More research must be carried out to explore further the health benefits of live microbes

”Although the dose-response associations we found were relatively modest, it was notable that these estimated benefits applied to several plausible and important health outcomes and were robust to adjustment for available confounders, including body mass index,” says co-lead author Prof. Dan Tancredi, PhD, of University of California – Davis.

“More research that extends these findings to other populations and research that uses study designs that permit stronger causal claims is needed, especially given the potential benefits that might be available by simply substituting into the diet more foods that have safe live microbes.”

ISAPP Executive Science Officer Mary Ellen Sanders, PhD, points out that the research is analysing all microbes in foods, not just probiotics. So this includes environmental microbes associated with raw fruits and vegetables and lactic acid bacteria associated with fermented foods. Thus, this study differs from probiotic research, as it focusses on microbes defined to the strain level, specific dose and proven health benefits.

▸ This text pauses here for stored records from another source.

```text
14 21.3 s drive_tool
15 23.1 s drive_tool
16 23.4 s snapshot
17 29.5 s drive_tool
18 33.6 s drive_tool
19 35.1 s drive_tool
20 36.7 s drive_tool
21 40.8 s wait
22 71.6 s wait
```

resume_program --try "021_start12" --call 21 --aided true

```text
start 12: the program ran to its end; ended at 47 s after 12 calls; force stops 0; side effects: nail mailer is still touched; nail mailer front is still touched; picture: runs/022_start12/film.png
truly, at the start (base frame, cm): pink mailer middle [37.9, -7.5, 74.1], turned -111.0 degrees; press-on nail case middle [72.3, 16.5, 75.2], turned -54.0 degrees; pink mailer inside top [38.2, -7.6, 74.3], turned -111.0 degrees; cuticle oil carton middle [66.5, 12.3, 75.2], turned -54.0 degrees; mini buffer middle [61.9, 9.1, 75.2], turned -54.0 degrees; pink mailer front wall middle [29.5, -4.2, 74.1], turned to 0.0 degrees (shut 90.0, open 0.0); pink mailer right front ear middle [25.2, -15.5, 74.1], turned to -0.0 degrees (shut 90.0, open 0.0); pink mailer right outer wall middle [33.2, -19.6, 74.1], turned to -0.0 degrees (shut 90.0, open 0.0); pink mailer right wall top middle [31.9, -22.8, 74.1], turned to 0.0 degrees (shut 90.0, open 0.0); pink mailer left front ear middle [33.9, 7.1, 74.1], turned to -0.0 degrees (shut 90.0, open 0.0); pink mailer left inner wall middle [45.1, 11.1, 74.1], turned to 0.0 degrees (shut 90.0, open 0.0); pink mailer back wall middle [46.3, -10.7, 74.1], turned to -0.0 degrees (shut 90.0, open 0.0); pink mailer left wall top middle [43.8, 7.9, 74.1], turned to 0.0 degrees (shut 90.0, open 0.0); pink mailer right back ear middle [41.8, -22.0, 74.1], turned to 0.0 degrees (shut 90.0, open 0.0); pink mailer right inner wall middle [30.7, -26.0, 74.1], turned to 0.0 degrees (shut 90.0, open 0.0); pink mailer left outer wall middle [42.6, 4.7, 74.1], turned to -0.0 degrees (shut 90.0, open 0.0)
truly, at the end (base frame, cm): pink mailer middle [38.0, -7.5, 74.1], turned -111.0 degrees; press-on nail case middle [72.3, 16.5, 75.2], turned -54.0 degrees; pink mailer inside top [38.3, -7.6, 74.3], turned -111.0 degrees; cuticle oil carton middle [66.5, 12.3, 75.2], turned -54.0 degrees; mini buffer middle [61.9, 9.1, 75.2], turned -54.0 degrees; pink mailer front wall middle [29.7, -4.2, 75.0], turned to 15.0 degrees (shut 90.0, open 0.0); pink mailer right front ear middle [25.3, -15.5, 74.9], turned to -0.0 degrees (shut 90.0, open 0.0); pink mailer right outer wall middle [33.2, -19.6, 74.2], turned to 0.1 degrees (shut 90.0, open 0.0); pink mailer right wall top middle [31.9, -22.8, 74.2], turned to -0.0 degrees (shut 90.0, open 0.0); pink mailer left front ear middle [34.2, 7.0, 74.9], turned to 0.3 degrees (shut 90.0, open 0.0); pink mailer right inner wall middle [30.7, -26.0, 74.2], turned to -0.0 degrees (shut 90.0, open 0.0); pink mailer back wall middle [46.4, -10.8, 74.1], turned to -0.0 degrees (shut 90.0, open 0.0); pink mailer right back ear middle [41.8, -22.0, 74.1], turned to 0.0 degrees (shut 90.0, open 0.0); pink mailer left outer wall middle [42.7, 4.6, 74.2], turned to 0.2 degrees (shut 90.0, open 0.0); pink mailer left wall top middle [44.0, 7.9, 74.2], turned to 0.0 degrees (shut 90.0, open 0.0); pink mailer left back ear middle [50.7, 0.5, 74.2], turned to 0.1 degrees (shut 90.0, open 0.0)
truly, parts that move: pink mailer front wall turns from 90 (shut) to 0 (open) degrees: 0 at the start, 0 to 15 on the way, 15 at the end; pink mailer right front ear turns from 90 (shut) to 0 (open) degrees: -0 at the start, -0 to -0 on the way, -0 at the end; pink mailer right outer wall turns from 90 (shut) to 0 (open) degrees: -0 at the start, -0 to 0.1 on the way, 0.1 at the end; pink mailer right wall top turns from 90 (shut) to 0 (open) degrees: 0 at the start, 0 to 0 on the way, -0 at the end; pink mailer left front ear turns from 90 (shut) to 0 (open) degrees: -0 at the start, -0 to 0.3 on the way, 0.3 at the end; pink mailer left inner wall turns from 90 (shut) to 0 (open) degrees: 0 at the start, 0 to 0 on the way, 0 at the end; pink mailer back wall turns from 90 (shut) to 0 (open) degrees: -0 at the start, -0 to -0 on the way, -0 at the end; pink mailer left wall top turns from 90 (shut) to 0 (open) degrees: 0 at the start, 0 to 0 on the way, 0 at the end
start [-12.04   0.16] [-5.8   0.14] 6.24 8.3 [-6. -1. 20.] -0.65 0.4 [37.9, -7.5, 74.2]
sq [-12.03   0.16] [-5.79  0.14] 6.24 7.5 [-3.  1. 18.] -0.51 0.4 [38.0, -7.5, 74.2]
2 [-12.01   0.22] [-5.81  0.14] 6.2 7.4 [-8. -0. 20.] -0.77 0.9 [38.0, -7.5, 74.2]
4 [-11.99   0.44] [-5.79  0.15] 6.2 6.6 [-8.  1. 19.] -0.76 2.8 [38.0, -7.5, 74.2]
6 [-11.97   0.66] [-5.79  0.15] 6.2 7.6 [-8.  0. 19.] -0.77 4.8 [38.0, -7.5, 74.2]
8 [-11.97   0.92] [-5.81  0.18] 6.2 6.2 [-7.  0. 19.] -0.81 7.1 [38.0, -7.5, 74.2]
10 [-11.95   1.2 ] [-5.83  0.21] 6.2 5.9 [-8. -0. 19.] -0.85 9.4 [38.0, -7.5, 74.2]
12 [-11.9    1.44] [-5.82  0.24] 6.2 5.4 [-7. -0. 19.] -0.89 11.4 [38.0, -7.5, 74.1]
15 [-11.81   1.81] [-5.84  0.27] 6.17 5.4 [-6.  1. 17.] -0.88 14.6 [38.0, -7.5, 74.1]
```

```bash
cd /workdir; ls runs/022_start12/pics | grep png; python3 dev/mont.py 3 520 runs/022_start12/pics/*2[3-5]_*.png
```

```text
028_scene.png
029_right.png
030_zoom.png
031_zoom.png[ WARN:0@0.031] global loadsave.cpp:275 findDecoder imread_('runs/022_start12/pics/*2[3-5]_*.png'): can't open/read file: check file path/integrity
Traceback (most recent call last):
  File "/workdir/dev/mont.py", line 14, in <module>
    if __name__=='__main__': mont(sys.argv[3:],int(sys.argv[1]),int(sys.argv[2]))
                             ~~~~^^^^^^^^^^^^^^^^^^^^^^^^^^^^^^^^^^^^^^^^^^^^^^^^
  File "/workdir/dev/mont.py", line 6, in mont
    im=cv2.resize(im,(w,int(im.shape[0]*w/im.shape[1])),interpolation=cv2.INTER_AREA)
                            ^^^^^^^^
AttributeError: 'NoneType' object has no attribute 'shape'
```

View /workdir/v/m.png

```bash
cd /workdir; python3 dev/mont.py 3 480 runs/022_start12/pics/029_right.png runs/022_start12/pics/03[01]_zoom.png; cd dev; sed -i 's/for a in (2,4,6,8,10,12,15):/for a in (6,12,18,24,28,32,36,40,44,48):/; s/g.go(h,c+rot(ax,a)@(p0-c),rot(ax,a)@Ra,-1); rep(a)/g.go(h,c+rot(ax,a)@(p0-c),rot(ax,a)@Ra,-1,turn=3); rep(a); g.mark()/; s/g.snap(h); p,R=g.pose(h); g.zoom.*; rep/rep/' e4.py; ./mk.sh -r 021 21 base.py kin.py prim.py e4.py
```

Co-first author Prof. Colin Hill, PhD, of University College Cork, Ireland, says it’s possible that dietary advice of the future could include a recommendation for the daily consumption of high levels of live dietary microbes.

“Those foods with high levels of microbes (fermented foods, raw vegetables and fruits) are all nutritionally valuable parts of a healthy and diverse diet,” he explains.

“Secondly, these same foods could be providing an additional, hitherto unrecognised, health benefit due to live microbes themselves that enter the gut and interact with the host microbiome, immune system and even the enteric nervous system”.